Celles et ceux qui veulent emporter un morceau de leurs émotions vécues lors d’une représentation ont aujourd’hui tendance à le faire avec une caméra plutôt qu’un magnétophone. Pourquoi ? Tout simplement parce qu’ils suivent l’évolution du marché qui commercialise des couteaux suisses audiovisuels que l’on appelle des smartphones. Et ces smartphones rendent simple la captation vidéo. Peu importe que leur petit écran gêne leurs voisins ! Lorsque je prends des photos pendant un concert pour illustrer les articles de mon blog, je m’arrange toujours pour cadrer l’œil rivé au viseur afin ennuyer le moins possible celles et ceux qui m’entourent et qui regardent plus qu’ils n’écoutent. De tous temps les outils ont ainsi forgé de nouveaux usages. Si ceux qui nous étouffent nous dérangent, alors inventons de nouveaux outils qui soient en accord avec nos aspirations !
Les outils, qu’ils soient d’exécution ou d’enregistrement ont toujours eu un impact considérable sur la création artistique. Ainsi en peinture l’invention de la peinture en tube permit aux impressionnistes de peindre sur nature. Cézanne mit le tube dans sa poche et partit se promener dans la campagne. C’est toute l’Histoire de la peinture qui en fut chamboulée. De même l’invention du paléophone par Charles Cros, du phonographe par Edison et du gramophone par Emile Berliner permirent à la musique de voyager sans avoir besoin du papier de la partition. La reproduction mécanique eut ses beaux jours. On pouvait faire de la musique plutôt que l’écrire. Ce n’était plus un passage obligé. Les autres civilisations s’en étaient accommodées depuis belles lurettes. Les improvisateurs occidentaux purent ainsi laisser des traces de leur travail. Celui des ethnomusicologues est intimement lié à l’enregistrement. Au MEG, le Musée Ethnographique de Genève, les Archives Internationales des Musiques Populaires ont un fond de plus de 20 000 phonogrammes depuis le rouleau jusqu’aux fichiers numériques.
Avec la révolution du numérique, il n’y a plus de limites à la quantité. On peut enregistrer du son ou des images sans que cela coûte une fortune. Alors pourquoi s’en priver ? C’est quasi forfaitaire.
Dans la seconde partie du XXe siècle le disque était la preuve d’un professionnalisme. Il fallait en avoir un de produit pour espérer être programmé où que ce soit. Lorsqu’il devient accessible au plus grand nombre, cela ne suffit plus. Aujourd'hui il faut avoir son site Internet, des vidéos, des affiches. Tout EPK, l’Electronic Press Kit, se doit d’être illustré de tout cet attirail d’images. À quoi cela sert-il ? À se faire une idée sans avoir à écouter véritablement, on survole ainsi, c’est l’arbre qui cache la forêt. On n’écoute plus. Cela fait longtemps que "les professionnels de la profession" n’écoutent plus rien, répétant inlassablement les formules toutes faites, les formules clefs en main de leurs collègues. Presque tous les festivals programment les mêmes artistes, et d’année en année on se retrouve entre soi comme les copains de promotion, ou les copains de régiment d’antan. Des découvertes, peu s’y risquent. Cela prend du temps. Or c’est justement de gagner le temps dont il est hélas question ici. On joue là à qui perd gagne, et qui gagne du temps au lieu de le perdre à jouir y perd l’essence-même de ce qui fait un être humain, la nécessité de penser par soi-même.

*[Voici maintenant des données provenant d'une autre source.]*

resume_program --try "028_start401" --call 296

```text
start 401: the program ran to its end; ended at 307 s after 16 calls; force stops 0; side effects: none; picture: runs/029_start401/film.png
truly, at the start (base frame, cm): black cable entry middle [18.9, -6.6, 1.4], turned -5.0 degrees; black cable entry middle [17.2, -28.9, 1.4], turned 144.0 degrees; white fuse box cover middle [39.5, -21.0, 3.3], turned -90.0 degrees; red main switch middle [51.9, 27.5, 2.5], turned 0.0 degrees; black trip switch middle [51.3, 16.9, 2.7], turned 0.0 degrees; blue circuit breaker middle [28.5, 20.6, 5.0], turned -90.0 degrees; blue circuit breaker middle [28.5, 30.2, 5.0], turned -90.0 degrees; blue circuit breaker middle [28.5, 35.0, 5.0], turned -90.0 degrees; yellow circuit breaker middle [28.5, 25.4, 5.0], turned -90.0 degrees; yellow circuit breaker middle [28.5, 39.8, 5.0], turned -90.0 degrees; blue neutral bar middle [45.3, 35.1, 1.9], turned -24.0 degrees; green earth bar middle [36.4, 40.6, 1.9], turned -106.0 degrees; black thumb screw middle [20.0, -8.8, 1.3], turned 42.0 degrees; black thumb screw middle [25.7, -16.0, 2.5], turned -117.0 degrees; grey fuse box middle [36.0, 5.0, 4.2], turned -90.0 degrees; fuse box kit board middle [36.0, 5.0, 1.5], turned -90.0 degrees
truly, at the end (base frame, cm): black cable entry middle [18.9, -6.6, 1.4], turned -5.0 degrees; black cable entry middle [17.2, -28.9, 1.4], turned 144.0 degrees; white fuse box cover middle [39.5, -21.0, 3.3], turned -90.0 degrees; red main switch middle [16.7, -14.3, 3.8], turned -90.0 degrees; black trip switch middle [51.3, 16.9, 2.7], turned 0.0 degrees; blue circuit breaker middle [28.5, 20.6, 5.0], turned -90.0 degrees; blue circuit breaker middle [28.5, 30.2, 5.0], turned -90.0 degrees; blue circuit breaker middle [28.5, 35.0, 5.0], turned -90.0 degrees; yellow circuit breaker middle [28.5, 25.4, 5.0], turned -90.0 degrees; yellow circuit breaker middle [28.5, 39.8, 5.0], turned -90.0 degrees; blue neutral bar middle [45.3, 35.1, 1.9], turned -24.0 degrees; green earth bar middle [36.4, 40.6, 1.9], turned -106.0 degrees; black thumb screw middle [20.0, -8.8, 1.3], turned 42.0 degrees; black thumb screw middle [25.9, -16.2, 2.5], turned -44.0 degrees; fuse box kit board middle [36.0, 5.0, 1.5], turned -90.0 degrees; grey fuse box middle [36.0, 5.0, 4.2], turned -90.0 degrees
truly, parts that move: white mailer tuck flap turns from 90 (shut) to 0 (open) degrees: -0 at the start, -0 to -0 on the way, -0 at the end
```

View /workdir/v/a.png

Les images sont donc réductrices, mais elles sont aussi indispensables, parce qu’aucun musicien ou musicienne ne peut se permettre de ne pas convaincre. Le sex-appeal, pour un garçon autant qu’une pour une fille, devient un argument de vente. Cela ne s’entend pas, mais se voit.
Lorsqu’il y a une scénographie ou un jeu de scène particulier, ils méritent évidemment d’être vus, et donc reproduits. Nous sommes tous et toutes ravis de profiter des films réalisés autour de la musique. Les quelques secondes ou minutes de Django Reinhardt ou Charlie Parker sont magiques. Se transporter à Monterey, Woodstock ou sur l’île de Wight est extraordinaire. Voir Rashaan Roland Kirk souffler dans tous ses binious à la fois, voir danser James Brown, suivre Fred Frith dans Step Across The Border, découvrir Thelonious Monk dans Straight No Chaser, les Rolling Stones dans Gimme Shelter, etcétéra, est renversant. Comme on ne sait pas toujours ce qui aura de la valeur quelques décennies plus tard, on engrange. Des cinéastes laisseront un témoignage précieux de ce qui se jouait en 2018, s’il reste quelqu’un pour l’apprécier le siècle prochain évidemment, et au rythme où nous allons on peut s'interroger, de même que l’on peut se demander si toutes les questions professionnelles que nous posons ici sont vraiment de l’ordre de l’urgence alors que nous participons à l’entreprise de destruction massive que l’humanité a mise en œuvre depuis cinquante ans, essentiellement grâce au capitalisme. En tout cas elle s’accélère.
Il y a donc d’une part nécessité de laisser des traces audiovisuelles de nos créations musicales, fussent-elles vaines, parce que l’on ne sait pas ce que l’Histoire retiendra. Tant de musiciens négligés de leur vivant sont devenus des coqueluches avec le temps. D’autre part les musiciens, musiciennes, sont obligés de se plier à l’exercice si ils et elles veulent se vendre aux programmateurs et pour que les journalistes paresseux, entendre ceux qui ne se déplacent pratiquement jamais autrement que pour se faire voir, relatent leurs exploits.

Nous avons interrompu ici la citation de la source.